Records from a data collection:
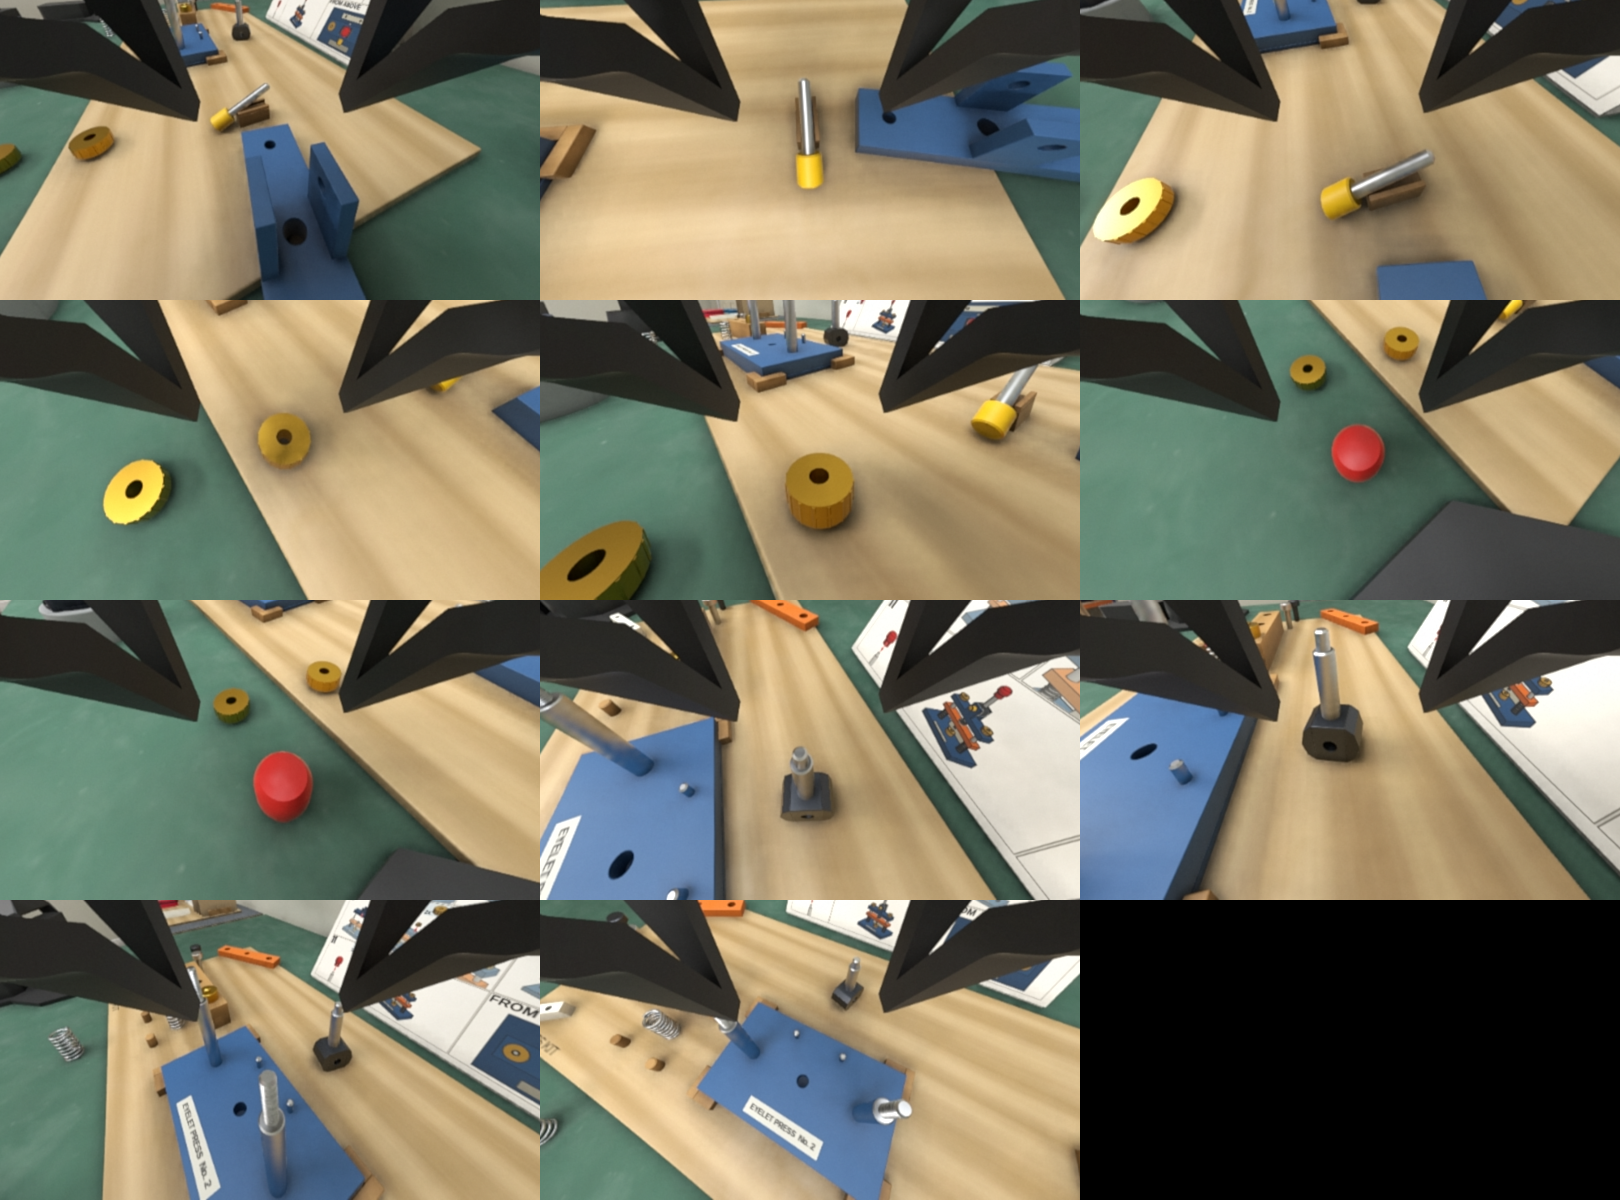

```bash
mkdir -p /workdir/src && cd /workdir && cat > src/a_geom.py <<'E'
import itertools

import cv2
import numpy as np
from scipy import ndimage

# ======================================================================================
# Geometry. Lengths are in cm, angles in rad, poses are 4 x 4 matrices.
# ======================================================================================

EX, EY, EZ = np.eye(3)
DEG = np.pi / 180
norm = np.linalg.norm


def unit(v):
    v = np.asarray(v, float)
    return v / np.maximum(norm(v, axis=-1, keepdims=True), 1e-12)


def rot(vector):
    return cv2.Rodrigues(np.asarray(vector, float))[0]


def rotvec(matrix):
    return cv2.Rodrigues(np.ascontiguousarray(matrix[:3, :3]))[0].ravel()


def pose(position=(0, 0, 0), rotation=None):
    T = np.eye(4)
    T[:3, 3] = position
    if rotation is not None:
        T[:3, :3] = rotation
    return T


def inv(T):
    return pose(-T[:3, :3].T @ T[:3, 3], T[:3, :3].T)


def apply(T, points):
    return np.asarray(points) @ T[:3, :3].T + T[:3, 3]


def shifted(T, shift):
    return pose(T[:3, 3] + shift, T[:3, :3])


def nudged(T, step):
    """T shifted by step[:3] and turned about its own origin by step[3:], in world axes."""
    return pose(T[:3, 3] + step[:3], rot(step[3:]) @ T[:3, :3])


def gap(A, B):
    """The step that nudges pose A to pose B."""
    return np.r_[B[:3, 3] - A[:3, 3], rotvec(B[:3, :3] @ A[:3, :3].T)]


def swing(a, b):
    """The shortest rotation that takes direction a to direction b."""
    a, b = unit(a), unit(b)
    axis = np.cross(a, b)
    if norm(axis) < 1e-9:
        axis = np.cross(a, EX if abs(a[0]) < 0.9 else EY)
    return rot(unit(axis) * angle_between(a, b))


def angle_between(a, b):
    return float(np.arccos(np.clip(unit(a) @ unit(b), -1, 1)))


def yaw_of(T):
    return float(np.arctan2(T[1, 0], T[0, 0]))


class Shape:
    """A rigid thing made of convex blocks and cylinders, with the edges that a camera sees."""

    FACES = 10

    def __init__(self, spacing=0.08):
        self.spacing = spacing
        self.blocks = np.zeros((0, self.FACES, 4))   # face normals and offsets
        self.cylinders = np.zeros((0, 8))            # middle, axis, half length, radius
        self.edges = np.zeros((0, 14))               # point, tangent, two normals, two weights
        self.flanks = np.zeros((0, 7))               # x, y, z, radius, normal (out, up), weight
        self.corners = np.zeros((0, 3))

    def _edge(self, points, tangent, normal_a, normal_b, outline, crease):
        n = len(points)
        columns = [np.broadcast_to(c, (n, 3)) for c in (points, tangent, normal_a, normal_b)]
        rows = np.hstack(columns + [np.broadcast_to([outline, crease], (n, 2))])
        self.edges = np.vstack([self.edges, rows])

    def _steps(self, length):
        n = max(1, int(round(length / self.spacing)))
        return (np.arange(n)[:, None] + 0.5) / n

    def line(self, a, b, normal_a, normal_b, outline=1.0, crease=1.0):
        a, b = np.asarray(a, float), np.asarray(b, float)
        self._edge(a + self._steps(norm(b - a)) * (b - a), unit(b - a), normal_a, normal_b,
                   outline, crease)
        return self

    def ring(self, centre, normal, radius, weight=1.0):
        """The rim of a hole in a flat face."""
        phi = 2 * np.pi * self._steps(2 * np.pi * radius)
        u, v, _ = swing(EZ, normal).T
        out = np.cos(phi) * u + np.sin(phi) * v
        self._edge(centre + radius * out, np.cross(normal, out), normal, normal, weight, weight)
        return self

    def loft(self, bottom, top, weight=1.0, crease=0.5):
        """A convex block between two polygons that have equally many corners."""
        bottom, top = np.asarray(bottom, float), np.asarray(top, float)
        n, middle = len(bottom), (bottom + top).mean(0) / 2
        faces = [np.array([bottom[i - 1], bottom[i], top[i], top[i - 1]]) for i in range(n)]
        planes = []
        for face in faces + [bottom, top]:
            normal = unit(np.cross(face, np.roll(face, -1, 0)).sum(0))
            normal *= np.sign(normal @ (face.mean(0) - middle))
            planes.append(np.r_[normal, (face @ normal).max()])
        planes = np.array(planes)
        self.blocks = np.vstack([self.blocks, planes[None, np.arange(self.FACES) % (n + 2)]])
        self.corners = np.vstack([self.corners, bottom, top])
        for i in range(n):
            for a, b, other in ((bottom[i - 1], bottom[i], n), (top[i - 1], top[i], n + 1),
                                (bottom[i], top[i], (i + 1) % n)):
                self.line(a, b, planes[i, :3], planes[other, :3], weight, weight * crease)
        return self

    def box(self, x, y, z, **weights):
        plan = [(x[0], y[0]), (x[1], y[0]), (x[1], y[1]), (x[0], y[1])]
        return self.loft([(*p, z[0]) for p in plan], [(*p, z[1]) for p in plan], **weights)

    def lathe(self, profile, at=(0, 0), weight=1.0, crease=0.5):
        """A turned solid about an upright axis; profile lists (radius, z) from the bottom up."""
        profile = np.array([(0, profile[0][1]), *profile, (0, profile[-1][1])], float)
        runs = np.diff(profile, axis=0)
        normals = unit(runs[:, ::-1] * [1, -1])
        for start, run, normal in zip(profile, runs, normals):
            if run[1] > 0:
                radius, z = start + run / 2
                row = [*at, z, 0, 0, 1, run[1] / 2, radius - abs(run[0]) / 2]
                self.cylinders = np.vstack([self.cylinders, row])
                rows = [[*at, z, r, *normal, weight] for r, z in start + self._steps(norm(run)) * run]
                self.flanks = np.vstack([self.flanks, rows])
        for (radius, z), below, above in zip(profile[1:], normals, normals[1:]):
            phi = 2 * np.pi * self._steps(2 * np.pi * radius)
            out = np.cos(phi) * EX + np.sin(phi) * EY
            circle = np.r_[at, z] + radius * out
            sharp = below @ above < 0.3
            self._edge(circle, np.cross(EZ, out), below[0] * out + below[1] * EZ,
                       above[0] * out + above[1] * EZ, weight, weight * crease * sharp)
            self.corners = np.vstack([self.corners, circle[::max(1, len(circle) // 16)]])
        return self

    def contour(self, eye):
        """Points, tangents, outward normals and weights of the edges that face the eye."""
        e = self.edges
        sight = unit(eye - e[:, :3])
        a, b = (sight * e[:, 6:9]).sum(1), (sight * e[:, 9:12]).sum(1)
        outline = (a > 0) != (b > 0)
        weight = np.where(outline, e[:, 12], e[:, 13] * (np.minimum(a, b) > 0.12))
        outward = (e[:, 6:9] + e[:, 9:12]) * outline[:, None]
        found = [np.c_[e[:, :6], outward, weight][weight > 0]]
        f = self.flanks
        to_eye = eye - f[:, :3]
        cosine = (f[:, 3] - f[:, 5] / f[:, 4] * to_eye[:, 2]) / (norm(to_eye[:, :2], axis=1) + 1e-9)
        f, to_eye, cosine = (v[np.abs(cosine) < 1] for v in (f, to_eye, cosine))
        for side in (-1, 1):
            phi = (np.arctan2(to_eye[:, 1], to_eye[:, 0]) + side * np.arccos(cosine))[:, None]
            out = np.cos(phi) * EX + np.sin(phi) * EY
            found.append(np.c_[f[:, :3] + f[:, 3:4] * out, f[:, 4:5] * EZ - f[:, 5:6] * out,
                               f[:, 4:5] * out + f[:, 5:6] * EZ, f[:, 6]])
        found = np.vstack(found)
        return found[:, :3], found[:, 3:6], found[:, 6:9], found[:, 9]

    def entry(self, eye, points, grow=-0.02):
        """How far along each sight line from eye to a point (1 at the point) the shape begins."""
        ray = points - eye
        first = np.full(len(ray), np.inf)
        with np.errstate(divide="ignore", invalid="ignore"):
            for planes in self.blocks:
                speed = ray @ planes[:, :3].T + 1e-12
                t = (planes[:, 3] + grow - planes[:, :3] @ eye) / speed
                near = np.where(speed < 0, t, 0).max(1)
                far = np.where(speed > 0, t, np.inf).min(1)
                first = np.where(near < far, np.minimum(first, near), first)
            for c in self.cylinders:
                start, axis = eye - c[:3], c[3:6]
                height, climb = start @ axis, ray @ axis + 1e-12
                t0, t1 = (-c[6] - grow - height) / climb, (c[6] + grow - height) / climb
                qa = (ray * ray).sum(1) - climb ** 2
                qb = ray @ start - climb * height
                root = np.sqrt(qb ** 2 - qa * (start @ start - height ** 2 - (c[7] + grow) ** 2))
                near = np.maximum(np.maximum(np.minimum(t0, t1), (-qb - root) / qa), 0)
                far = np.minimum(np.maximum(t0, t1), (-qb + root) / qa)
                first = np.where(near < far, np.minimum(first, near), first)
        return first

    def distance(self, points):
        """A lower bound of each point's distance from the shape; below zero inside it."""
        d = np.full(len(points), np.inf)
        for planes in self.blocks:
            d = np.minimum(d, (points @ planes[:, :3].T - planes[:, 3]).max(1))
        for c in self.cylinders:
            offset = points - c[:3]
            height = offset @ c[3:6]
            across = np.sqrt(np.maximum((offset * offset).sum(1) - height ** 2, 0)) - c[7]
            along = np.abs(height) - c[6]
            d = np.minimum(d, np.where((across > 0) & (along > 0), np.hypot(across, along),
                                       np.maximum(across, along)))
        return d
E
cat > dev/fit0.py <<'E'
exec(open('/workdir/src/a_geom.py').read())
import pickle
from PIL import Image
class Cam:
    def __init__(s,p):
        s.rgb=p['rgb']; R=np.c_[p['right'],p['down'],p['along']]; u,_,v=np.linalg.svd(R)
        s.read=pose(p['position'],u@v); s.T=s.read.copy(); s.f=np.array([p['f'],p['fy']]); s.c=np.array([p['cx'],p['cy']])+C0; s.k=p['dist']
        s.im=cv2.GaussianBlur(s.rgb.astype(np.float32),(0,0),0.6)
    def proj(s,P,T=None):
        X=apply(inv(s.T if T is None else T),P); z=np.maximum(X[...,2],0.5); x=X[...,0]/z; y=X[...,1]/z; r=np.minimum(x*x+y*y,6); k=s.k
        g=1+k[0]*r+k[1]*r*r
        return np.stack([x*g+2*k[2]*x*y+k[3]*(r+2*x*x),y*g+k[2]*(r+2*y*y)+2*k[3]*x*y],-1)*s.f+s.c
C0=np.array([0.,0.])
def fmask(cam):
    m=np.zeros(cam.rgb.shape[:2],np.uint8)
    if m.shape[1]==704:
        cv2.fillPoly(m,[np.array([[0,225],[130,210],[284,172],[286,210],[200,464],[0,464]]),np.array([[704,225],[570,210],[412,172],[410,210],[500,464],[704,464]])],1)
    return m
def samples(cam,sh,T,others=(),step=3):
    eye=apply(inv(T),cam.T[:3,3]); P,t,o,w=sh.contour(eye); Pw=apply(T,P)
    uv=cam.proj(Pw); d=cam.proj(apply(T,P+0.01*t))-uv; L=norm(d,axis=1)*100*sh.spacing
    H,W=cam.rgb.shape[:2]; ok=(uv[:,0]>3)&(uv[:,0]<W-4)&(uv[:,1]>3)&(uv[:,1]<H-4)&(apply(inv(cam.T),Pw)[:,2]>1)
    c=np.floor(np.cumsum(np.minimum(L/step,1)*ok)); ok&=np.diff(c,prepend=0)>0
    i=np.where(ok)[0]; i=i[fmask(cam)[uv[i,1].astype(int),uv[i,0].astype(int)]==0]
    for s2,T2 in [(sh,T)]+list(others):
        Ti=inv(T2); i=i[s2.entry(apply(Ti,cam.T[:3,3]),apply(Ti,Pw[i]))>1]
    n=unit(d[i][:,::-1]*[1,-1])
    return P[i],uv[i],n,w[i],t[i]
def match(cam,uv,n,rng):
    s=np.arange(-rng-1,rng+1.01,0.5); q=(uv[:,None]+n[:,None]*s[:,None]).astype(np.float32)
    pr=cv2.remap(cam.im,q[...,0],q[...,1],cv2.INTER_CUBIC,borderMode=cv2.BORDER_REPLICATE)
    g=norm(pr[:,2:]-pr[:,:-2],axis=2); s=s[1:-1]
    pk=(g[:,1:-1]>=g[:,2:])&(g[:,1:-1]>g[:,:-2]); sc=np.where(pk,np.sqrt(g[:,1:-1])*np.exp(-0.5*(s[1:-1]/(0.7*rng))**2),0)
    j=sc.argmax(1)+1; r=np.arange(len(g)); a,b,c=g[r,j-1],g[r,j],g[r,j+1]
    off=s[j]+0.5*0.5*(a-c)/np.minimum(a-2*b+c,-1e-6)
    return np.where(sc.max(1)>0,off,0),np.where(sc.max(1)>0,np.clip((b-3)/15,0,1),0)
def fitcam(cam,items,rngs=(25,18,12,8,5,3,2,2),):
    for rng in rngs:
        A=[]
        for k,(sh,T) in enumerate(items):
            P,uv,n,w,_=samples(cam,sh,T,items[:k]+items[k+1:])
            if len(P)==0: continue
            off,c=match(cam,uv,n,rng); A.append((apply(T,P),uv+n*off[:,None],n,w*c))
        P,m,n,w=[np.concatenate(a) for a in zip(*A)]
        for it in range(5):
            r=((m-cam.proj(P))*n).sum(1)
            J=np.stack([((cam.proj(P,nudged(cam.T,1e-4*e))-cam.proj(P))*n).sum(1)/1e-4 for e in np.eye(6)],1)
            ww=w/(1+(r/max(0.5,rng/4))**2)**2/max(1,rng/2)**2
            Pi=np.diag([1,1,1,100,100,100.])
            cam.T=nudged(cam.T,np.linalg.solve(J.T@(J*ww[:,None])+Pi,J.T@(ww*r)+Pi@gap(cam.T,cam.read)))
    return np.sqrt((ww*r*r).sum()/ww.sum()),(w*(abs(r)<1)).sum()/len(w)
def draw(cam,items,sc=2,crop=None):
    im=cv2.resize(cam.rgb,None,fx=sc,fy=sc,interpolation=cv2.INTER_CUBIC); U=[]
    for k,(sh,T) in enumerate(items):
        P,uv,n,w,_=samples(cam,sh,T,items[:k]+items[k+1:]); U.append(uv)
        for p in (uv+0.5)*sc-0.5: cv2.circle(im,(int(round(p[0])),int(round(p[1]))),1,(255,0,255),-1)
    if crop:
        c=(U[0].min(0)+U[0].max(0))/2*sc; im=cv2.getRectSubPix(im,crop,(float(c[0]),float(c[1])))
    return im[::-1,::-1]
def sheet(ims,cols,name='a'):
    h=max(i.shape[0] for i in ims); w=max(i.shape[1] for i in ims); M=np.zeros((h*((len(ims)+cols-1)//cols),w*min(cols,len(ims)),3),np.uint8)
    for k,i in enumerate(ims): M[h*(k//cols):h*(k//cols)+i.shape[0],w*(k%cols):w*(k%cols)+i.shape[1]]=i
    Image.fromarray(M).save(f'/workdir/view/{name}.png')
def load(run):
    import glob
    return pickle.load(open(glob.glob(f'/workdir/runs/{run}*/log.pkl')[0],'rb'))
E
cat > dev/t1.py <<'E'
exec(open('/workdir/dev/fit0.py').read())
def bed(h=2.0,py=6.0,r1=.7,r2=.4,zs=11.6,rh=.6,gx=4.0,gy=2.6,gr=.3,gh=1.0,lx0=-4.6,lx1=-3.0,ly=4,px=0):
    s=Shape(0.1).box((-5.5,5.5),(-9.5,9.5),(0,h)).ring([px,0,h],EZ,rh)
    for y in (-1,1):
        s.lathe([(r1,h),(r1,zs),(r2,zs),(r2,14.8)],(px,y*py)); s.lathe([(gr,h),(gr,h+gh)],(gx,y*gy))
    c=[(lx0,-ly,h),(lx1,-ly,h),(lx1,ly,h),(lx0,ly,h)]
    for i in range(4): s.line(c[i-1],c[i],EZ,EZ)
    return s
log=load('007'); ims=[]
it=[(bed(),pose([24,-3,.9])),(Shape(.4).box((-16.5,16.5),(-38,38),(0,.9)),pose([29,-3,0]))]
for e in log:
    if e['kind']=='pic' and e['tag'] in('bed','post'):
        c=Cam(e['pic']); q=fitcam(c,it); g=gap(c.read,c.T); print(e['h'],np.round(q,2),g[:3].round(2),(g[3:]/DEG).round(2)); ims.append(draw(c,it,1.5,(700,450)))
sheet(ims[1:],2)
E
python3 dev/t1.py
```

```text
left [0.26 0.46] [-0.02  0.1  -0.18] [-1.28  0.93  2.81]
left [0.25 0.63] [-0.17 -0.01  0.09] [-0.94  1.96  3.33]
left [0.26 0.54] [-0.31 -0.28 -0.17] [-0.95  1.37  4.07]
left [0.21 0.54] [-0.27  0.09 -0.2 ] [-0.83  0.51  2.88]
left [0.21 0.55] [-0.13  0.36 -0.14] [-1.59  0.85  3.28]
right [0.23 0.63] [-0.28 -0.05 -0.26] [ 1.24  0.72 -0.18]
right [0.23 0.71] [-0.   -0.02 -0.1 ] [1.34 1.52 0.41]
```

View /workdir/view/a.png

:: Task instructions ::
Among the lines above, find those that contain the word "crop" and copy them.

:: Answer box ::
def draw(cam,items,sc=2,crop=None):
    if crop:
        c=(U[0].min(0)+U[0].max(0))/2*sc; im=cv2.getRectSubPix(im,crop,(float(c[0]),float(c[1])))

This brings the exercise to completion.